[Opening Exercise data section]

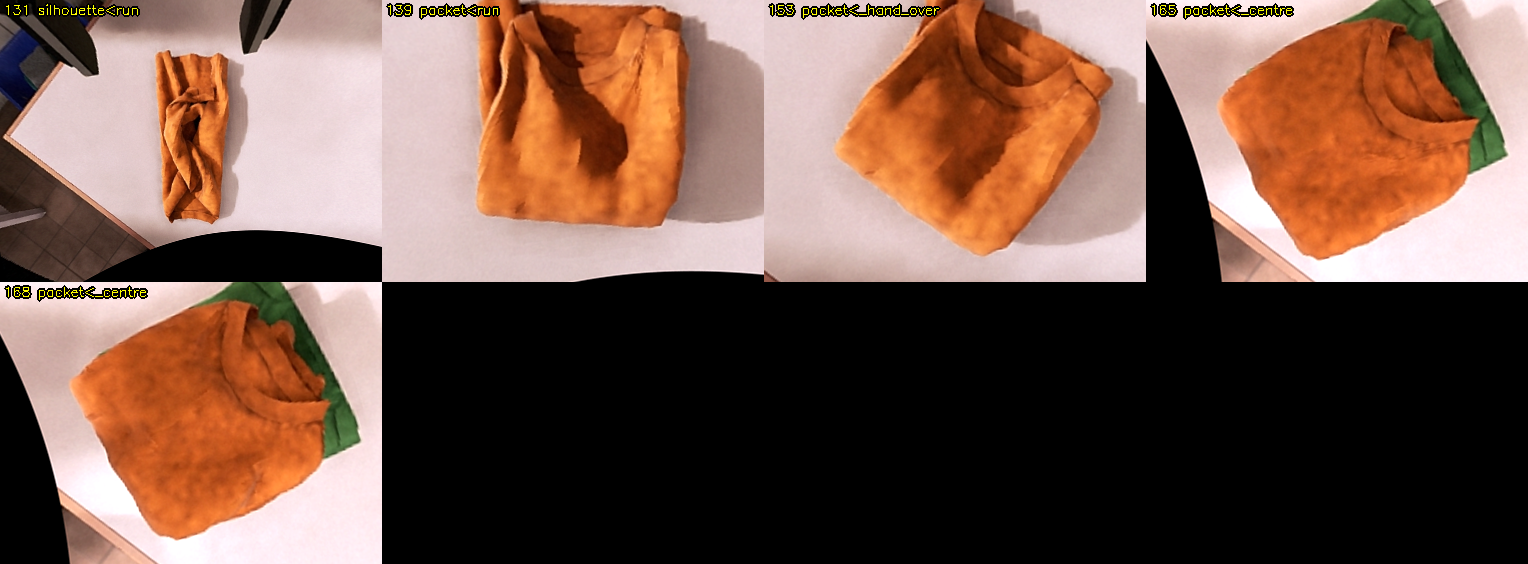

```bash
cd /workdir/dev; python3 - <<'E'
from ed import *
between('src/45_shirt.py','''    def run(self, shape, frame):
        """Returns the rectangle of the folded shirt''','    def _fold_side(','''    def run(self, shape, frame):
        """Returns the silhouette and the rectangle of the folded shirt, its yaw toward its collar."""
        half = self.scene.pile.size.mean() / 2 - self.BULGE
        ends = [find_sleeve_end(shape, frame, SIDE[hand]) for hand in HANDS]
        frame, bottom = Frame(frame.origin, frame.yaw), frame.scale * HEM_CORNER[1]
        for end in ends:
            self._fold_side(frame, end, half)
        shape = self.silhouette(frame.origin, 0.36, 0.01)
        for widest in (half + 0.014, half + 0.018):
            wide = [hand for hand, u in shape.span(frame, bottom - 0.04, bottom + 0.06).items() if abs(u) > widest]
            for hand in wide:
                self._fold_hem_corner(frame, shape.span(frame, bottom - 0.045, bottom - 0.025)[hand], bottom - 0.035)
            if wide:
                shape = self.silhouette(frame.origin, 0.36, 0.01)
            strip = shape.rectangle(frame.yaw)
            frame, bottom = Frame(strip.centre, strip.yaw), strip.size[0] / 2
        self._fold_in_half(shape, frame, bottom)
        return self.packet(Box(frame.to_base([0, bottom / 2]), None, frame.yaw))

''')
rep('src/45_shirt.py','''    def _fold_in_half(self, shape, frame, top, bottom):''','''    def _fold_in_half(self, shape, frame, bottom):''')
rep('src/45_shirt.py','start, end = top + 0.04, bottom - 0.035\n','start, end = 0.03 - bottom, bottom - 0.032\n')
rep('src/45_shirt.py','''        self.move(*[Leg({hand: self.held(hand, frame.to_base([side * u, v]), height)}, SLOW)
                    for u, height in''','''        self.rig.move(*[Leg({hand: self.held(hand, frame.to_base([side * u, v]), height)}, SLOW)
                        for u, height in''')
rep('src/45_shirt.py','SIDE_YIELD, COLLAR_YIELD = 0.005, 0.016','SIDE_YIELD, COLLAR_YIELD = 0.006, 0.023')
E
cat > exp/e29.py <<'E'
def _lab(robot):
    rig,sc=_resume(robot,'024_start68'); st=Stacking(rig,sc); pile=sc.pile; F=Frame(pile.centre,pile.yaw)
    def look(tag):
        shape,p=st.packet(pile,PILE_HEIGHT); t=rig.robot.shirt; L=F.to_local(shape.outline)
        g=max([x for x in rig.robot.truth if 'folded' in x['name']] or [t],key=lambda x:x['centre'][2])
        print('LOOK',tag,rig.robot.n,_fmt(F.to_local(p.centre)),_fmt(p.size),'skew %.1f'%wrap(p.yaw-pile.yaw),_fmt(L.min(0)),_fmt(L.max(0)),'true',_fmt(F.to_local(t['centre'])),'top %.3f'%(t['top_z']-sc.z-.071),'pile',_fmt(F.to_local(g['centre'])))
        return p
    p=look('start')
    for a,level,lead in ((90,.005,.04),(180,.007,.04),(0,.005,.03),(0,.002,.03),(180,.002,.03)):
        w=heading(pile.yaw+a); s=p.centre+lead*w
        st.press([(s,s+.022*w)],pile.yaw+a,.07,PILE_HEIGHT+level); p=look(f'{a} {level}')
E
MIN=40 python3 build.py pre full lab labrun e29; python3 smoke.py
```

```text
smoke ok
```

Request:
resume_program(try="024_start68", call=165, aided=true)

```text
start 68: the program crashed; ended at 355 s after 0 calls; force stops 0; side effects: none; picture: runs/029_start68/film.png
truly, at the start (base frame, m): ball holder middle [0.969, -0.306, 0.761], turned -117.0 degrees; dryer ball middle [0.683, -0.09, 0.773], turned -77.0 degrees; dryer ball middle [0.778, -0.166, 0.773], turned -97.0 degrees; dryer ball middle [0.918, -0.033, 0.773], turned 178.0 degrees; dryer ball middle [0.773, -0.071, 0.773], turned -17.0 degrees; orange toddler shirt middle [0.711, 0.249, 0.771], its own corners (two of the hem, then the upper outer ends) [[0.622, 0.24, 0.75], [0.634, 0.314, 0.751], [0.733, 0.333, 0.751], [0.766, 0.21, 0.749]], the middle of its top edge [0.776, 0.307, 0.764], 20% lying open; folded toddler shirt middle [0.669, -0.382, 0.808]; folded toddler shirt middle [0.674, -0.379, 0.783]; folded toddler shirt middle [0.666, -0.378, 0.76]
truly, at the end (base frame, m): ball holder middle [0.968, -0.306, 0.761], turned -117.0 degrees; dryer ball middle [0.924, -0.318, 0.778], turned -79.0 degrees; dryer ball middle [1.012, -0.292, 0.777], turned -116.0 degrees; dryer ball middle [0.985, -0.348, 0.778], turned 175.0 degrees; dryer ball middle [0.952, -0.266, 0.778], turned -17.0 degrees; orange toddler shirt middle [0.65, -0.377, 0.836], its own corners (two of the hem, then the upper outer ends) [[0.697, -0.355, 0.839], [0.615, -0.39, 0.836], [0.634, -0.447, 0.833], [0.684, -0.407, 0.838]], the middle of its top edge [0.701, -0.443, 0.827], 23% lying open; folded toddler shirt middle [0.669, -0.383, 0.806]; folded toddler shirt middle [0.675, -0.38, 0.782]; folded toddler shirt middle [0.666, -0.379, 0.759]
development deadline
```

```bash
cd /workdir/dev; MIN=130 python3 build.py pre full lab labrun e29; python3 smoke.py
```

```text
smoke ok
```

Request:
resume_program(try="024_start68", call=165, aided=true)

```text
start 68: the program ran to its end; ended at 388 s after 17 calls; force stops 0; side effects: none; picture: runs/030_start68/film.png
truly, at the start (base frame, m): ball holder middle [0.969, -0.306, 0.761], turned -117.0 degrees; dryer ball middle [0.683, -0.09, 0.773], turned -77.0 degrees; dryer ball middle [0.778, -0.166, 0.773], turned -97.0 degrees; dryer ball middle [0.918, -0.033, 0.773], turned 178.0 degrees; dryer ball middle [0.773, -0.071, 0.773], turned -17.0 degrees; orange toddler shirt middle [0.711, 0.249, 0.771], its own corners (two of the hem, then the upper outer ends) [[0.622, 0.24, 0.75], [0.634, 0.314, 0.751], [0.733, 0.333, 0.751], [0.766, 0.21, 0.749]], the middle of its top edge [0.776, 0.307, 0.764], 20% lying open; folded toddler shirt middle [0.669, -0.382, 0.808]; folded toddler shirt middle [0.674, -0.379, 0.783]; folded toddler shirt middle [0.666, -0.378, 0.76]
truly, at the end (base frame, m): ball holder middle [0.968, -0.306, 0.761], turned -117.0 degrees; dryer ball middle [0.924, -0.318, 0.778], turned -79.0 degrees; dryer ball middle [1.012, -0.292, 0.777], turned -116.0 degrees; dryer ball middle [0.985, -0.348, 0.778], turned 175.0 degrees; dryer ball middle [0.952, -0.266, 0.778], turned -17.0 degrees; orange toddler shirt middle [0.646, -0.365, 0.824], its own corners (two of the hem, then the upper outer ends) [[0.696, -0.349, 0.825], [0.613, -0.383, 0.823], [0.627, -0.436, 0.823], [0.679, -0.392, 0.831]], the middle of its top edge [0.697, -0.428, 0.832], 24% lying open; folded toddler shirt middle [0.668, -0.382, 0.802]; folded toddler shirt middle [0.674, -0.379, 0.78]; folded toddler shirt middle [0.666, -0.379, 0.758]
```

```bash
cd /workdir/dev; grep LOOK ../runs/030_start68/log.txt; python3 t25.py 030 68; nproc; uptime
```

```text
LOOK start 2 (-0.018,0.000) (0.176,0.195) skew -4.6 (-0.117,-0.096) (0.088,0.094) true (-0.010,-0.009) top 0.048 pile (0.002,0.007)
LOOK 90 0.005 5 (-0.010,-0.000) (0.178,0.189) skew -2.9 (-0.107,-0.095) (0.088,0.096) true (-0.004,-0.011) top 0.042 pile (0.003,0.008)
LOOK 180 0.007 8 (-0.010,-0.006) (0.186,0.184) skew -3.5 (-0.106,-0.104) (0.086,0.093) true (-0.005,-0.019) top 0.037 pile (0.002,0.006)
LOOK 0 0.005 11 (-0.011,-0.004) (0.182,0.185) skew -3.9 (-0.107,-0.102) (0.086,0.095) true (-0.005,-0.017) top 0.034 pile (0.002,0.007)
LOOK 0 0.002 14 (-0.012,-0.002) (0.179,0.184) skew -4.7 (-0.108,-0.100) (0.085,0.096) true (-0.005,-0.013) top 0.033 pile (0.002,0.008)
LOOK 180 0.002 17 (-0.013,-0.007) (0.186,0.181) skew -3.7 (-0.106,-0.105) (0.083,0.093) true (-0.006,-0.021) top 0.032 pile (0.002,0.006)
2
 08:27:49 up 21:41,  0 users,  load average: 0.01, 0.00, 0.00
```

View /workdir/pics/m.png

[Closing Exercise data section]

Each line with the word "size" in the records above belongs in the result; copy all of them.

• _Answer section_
        half = self.scene.pile.size.mean() / 2 - self.BULGE
            frame, bottom = Frame(strip.centre, strip.yaw), strip.size[0] / 2
        print('LOOK',tag,rig.robot.n,_fmt(F.to_local(p.centre)),_fmt(p.size),'skew %.1f'%wrap(p.yaw-pile.yaw),_fmt(L.min(0)),_fmt(L.max(0)),'true',_fmt(F.to_local(t['centre'])),'top %.3f'%(t['top_z']-sc.z-.071),'pile',_fmt(F.to_local(g['centre'])))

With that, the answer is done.